Vous avez écrit que l’oubli de la question raciale conduit « au chauvinisme » et l’oubli de la question de classe « à l’impuissance ». Le mouvement antiraciste compte des voix pour qui « la race » est la question motrice : cette mise à distance de l’anticapitalisme, ce refus de lier explicitement les deux (sans même parler de la question féministe), serait-ce une séquelle de la négligence historique de la question raciale par les mouvements socialistes, communistes et anarchistes ?

C’est la question centrale ! Il n’y a pas d’un côté les problématiques de la race, de la classe et du genre. Les oppressions s’articulent toujours. Parler de classe, c’est parler du sexe et de la race ; parler de racisme, c’est également parler d’une oppression sexuée et sociale, etc. Si l’antiracisme politique ne pose pas la question de la classe, les racisés les plus démunis seront les grands oubliés ! Il nous faut penser ça de manière imbriquée pour battre le dominant. Nous sommes encore dans une séquence d’opposition militante entre la race et la classe ; peut-être était-elle historiquement nécessaire : tordre le bâton de l’autre côté pour briser l’approche classiste pure et dure… Mais nous devons passer à une troisième phase : la race, la classe et le sexe — au minimum — agissent toujours en même temps.

En 1949, la journaliste communiste Claudia Jones écrivait que la bourgeoisie redoute particulièrement « le militantisme des femmes noires ». Ce qui est frappant, aujourd’hui, c’est de voir la présence particulièrement forte des femmes au sein du champ antiraciste et décolonial !

Le féminisme a très longtemps évacué la question raciale : un besoin fort existait, dès lors. Quand le mouvement antiraciste politique s’est constitué, à travers quelques organisations, il y a eu un appel d’air.
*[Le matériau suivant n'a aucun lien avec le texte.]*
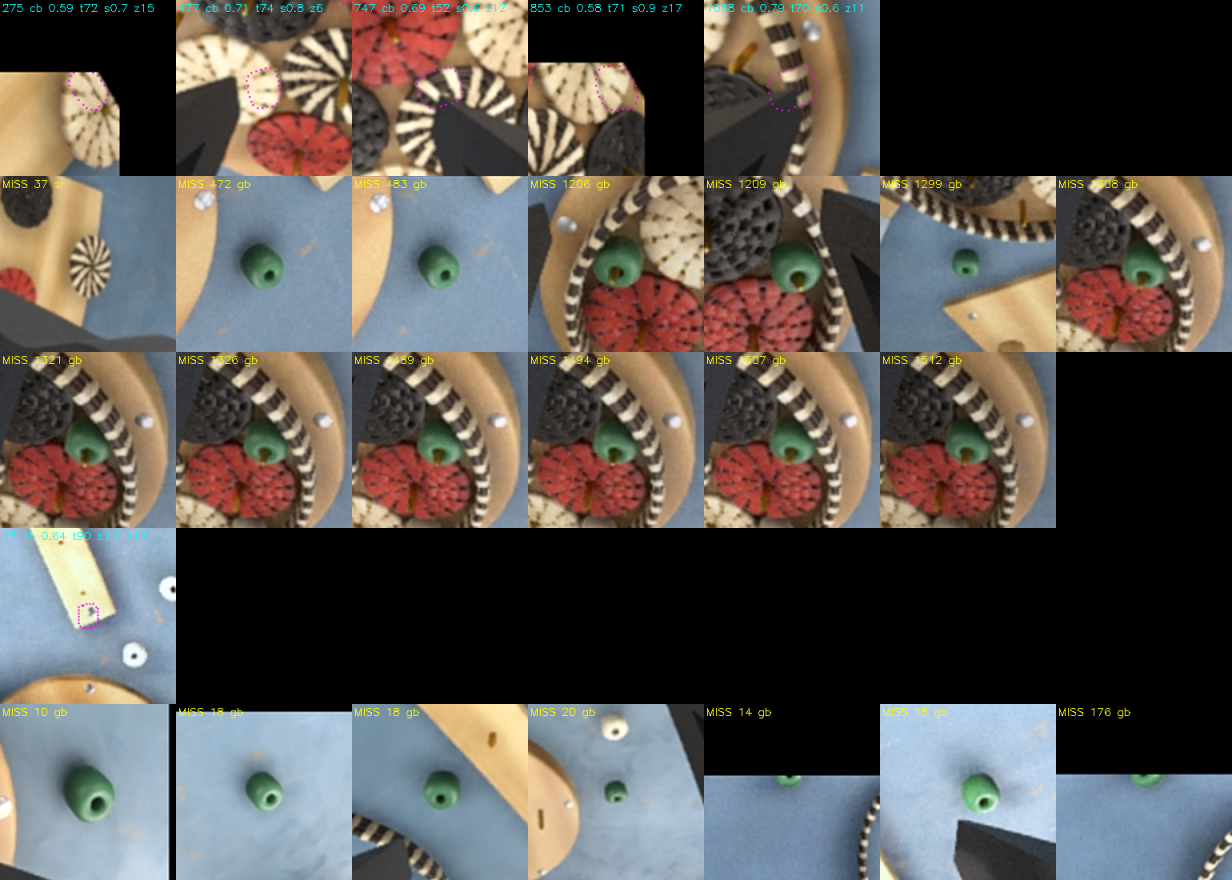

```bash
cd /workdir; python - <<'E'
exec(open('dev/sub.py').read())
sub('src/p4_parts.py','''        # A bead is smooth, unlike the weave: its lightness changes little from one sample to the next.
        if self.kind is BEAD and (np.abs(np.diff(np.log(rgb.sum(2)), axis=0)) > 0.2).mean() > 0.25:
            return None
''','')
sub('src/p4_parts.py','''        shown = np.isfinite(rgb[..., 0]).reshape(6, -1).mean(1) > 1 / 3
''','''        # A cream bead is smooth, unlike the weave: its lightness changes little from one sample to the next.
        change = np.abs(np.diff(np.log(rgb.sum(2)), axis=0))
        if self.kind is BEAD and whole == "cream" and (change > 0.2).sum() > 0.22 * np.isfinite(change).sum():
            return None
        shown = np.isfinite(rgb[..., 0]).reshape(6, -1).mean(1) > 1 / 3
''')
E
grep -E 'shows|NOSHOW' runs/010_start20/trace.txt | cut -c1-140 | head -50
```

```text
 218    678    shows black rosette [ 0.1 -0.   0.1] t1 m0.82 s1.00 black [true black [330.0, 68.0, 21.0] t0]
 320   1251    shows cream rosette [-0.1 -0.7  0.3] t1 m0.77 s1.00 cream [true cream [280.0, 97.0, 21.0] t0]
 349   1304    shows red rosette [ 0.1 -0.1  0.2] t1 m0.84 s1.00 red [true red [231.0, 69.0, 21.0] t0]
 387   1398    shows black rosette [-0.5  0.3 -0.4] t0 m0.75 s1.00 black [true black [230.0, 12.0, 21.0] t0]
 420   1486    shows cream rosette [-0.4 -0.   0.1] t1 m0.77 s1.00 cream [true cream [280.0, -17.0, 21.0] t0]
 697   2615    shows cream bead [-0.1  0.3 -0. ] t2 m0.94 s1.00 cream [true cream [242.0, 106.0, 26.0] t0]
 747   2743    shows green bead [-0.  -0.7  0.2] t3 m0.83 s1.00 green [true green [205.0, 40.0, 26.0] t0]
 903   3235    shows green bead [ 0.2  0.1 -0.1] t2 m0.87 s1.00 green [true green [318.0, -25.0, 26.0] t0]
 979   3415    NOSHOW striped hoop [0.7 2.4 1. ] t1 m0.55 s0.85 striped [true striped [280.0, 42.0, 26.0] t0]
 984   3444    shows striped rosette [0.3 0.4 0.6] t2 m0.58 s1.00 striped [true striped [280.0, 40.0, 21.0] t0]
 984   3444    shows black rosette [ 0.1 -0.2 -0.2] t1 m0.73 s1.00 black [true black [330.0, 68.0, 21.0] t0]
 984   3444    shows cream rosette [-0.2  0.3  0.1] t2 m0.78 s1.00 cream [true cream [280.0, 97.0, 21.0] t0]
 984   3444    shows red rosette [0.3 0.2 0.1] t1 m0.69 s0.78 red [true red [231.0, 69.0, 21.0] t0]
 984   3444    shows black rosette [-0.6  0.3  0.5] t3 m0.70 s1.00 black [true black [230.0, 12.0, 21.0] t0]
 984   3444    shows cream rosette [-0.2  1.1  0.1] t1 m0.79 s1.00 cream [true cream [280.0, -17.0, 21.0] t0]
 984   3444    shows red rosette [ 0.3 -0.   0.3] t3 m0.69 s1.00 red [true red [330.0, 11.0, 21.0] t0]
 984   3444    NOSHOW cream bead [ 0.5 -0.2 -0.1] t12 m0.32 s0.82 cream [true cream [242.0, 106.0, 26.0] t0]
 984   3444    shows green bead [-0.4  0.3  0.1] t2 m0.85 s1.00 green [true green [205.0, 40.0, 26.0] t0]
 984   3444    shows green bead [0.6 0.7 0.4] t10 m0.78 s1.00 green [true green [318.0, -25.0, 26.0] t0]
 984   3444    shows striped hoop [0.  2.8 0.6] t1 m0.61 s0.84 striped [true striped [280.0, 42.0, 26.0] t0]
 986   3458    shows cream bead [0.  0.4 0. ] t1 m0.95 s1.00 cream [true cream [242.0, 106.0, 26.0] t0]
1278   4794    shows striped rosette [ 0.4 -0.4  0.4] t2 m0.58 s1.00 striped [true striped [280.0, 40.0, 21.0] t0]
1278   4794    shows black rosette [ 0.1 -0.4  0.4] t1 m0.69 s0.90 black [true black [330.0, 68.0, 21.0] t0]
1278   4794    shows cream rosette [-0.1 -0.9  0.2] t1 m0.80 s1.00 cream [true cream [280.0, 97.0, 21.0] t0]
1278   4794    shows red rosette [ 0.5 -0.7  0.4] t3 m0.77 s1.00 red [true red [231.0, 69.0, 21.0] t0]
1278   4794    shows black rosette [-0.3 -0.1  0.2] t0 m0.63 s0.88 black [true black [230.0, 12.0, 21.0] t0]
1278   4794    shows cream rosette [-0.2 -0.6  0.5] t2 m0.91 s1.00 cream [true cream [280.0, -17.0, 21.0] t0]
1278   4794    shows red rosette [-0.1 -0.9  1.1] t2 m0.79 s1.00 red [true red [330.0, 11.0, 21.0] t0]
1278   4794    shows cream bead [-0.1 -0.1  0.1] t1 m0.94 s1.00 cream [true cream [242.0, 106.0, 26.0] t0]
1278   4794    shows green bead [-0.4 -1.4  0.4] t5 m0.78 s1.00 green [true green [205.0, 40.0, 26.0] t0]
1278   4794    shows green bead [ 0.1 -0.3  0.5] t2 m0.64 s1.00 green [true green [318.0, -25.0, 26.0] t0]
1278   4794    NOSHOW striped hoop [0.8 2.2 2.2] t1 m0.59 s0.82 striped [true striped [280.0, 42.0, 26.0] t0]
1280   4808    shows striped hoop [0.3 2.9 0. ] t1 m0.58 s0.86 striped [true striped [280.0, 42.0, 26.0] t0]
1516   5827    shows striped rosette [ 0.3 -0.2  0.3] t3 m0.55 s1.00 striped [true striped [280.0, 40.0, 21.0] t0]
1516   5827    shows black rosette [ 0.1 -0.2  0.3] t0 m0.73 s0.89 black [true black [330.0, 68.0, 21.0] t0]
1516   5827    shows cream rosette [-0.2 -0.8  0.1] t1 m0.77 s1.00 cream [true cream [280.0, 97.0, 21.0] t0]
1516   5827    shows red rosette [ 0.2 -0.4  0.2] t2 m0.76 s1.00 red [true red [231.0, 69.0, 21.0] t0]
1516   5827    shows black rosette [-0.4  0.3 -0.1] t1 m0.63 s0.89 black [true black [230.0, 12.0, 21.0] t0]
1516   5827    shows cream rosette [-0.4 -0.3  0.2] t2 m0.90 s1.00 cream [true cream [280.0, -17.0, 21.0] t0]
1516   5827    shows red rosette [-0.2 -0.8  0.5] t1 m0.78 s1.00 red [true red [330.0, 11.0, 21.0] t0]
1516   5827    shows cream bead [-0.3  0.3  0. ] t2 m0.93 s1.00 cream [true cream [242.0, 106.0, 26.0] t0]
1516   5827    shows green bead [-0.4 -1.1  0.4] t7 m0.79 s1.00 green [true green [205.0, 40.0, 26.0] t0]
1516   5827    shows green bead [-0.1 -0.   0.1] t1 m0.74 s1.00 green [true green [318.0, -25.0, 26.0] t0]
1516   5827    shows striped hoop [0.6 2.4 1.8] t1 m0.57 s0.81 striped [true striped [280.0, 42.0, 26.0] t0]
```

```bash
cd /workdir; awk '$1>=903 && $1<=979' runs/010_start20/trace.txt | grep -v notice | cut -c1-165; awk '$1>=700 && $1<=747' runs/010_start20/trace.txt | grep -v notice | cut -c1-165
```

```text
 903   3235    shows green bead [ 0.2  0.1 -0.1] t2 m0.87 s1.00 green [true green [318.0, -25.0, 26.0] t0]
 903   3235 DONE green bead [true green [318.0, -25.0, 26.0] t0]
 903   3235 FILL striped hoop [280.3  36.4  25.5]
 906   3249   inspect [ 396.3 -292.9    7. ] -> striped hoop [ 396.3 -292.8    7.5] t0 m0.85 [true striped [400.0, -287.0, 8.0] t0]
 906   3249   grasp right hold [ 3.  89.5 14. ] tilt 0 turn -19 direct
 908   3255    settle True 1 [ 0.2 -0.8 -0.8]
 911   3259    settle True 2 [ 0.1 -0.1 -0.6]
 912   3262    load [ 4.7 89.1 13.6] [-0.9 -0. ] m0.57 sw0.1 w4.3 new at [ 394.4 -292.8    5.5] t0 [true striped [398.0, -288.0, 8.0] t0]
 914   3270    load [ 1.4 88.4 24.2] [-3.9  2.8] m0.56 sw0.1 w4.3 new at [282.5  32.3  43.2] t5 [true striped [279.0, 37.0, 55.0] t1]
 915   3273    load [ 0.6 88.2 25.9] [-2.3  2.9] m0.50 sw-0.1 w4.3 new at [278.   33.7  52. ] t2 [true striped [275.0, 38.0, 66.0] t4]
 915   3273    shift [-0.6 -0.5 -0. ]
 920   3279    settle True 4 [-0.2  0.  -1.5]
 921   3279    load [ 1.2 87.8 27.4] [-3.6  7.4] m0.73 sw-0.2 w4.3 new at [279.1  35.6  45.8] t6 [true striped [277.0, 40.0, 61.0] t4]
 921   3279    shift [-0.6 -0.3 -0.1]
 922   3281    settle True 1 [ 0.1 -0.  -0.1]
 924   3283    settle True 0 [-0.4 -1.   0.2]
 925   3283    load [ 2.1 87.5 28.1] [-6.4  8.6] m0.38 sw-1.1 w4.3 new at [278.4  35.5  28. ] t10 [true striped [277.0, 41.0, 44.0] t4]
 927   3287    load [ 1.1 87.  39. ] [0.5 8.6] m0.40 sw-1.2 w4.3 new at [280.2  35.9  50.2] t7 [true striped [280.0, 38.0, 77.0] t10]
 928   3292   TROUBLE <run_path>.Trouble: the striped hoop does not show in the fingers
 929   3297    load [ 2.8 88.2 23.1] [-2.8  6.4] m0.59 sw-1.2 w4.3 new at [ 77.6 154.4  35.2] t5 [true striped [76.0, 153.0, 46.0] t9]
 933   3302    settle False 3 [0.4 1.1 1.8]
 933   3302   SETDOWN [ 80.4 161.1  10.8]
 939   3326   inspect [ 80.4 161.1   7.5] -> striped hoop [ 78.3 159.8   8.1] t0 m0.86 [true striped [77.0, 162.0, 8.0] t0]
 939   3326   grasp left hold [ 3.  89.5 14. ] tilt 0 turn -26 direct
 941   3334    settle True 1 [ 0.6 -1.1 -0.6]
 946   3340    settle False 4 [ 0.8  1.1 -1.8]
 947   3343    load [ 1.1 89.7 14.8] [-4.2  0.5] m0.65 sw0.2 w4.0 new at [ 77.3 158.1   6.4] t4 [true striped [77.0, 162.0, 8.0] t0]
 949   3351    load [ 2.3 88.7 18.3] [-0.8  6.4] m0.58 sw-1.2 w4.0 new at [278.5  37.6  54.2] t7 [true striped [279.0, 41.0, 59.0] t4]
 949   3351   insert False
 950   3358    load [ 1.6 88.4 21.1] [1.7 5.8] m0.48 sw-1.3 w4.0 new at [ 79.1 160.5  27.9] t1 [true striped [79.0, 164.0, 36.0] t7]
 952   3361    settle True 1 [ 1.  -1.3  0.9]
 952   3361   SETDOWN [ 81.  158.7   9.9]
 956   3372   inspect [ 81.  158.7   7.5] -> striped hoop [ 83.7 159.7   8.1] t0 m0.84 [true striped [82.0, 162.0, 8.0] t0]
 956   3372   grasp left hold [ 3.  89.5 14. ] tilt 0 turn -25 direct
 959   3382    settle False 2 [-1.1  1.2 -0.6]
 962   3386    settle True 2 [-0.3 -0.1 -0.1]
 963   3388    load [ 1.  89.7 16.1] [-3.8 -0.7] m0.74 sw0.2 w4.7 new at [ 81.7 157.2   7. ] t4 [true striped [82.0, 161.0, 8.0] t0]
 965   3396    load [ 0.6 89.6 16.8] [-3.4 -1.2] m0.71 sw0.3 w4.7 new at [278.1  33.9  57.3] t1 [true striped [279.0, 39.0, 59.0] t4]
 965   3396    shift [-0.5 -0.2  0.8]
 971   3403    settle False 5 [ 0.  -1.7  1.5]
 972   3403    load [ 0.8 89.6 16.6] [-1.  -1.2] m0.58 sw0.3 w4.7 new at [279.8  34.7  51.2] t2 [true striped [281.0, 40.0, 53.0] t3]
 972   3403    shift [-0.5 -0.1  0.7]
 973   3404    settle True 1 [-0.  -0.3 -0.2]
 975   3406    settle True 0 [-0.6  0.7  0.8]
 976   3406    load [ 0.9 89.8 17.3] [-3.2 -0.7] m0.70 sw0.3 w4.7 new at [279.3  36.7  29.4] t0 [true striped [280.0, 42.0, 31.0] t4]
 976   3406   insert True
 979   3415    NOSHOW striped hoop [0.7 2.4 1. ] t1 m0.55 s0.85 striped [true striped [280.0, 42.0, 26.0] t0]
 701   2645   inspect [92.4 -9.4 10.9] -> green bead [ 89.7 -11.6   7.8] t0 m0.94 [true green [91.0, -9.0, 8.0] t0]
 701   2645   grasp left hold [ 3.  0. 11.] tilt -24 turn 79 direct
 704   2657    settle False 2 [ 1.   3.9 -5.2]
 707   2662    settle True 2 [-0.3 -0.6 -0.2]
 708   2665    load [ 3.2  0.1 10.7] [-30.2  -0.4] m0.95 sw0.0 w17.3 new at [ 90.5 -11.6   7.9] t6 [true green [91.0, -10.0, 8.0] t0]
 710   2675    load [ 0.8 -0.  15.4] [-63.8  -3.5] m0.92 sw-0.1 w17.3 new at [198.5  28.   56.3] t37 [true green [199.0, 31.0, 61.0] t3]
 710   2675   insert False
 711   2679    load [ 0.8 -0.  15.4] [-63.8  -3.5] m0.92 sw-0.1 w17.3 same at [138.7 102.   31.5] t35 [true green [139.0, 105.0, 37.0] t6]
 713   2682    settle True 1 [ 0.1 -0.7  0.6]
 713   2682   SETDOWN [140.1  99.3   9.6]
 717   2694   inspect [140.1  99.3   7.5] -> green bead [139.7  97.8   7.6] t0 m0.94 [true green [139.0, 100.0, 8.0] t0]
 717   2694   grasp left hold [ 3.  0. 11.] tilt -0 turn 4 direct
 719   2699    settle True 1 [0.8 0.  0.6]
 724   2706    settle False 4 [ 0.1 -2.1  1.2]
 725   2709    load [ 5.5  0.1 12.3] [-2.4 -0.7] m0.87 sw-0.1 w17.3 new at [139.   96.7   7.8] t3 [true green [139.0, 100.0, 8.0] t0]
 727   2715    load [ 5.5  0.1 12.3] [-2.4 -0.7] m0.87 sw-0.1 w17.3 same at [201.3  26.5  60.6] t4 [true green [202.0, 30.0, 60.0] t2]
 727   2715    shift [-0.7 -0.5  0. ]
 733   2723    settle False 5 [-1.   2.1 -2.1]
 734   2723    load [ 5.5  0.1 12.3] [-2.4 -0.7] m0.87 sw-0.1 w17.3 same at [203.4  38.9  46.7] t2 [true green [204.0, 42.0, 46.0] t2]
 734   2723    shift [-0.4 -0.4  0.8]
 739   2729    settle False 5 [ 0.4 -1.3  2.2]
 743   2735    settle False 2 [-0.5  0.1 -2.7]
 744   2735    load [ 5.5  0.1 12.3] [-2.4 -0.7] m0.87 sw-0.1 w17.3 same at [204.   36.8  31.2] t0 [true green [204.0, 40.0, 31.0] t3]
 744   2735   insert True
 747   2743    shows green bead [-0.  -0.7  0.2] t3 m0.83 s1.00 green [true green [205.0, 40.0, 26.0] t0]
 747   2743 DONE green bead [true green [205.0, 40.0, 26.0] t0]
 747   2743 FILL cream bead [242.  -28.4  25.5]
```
Les femmes vivent une oppression spécifique, qui n’est pas superposable à celle des hommes racisés : leur présence massive n’est donc pas étonnante. Qui tient les familles, dans les quartiers ? Les femmes. Les hommes sont beaucoup plus détruits et sont la cible d’attaques plus virulentes que les femmes — nuançons cependant avec la question dudit foulard, qui produit une violence spécifique à l’encontre de femmes… Ouvrez les hôpitaux psychiatriques : vous y verrez des prolos blancs, des Noirs et des Arabes. Pour forcer le trait, disons que les femmes ne peuvent même pas se permettre « le luxe » de la « maladie mentale » ! Elles sont le dernier rempart. Quand la toxicomanie est arrivée dans les quartiers, ce sont les mères qui ont tout tenu. Elles ont une expérience de l’oppression très singulière. À quoi il faut ajouter que la France a un temps estimé que les femmes de l’immigration étaient intégrées, elles, qu’elles étaient moins violentes que leurs frères, plus républicaines : la « beurette », en somme. Cette prise de conscience — être reconnues comme « intégrées » ne changeaient rien à leur précarité —, explique cet investissement politique des femmes. Elles ont eu besoin de trouver leurs propres espaces.